2004 Florida Statutes
Duty of care; contractual limitation of warehouseman's liability.
(1) A warehouseman is liable for damages for loss of or injury to the goods caused by his or her failure to exercise such care in regard to them as a reasonably careful person would exercise under like circumstances but unless otherwise agreed he or she is not liable for damages which could not have been avoided by the exercise of such care.

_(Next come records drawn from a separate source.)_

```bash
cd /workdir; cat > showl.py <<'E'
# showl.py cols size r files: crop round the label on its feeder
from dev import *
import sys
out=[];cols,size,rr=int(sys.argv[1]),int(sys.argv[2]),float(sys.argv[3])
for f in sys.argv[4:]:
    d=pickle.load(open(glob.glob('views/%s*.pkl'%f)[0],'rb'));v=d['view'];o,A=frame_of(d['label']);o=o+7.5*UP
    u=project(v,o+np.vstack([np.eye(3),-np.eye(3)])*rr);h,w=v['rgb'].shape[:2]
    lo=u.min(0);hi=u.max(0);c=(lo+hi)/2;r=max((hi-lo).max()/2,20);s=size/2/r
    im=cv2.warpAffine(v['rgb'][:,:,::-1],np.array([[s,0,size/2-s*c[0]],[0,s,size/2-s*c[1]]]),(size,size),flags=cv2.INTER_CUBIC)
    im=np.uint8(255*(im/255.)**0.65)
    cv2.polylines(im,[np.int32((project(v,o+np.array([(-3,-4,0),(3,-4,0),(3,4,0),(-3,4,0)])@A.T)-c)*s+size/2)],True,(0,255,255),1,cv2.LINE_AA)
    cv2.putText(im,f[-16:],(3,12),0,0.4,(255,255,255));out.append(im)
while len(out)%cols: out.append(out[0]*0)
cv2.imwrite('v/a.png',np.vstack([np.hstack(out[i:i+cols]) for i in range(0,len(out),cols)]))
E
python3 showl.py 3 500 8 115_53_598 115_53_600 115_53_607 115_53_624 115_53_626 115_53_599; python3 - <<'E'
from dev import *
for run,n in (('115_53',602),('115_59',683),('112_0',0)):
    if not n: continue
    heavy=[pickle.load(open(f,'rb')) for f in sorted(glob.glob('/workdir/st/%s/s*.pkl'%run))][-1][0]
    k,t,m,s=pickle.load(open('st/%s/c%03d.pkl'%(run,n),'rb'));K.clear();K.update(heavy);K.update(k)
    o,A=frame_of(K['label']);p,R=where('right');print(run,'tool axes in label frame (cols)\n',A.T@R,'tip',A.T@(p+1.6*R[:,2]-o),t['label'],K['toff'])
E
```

(2) Damages may be limited by a term in the warehouse receipt or storage agreement limiting the amount of liability in case of loss or damage, and setting forth a specific liability per article or item, or value per unit of weight, beyond which the warehouseman shall not be liable; provided, however, that such liability may on written request of the bailor at the time of signing such storage agreement or within a reasonable time after receipt of the warehouse receipt be increased on part or all of the goods thereunder, in which event increased rates may be charged based on such increased valuation, but that no such increase shall be permitted contrary to a lawful limitation of liability contained in the warehouseman's tariff, if any. No such limitation is effective with respect to the warehouseman's liability for conversion to his or her own use.
(3) This section does not impair or repeal any statute which imposes a higher responsibility upon the warehouseman or invalidates contractual limitations which would be permissible under this chapter.
History.--s. 1, ch. 65-254; s. 623, ch. 97-102.
Note.--s. 7-204, U.C.C.; supersedes ss. 678.03, 678.20.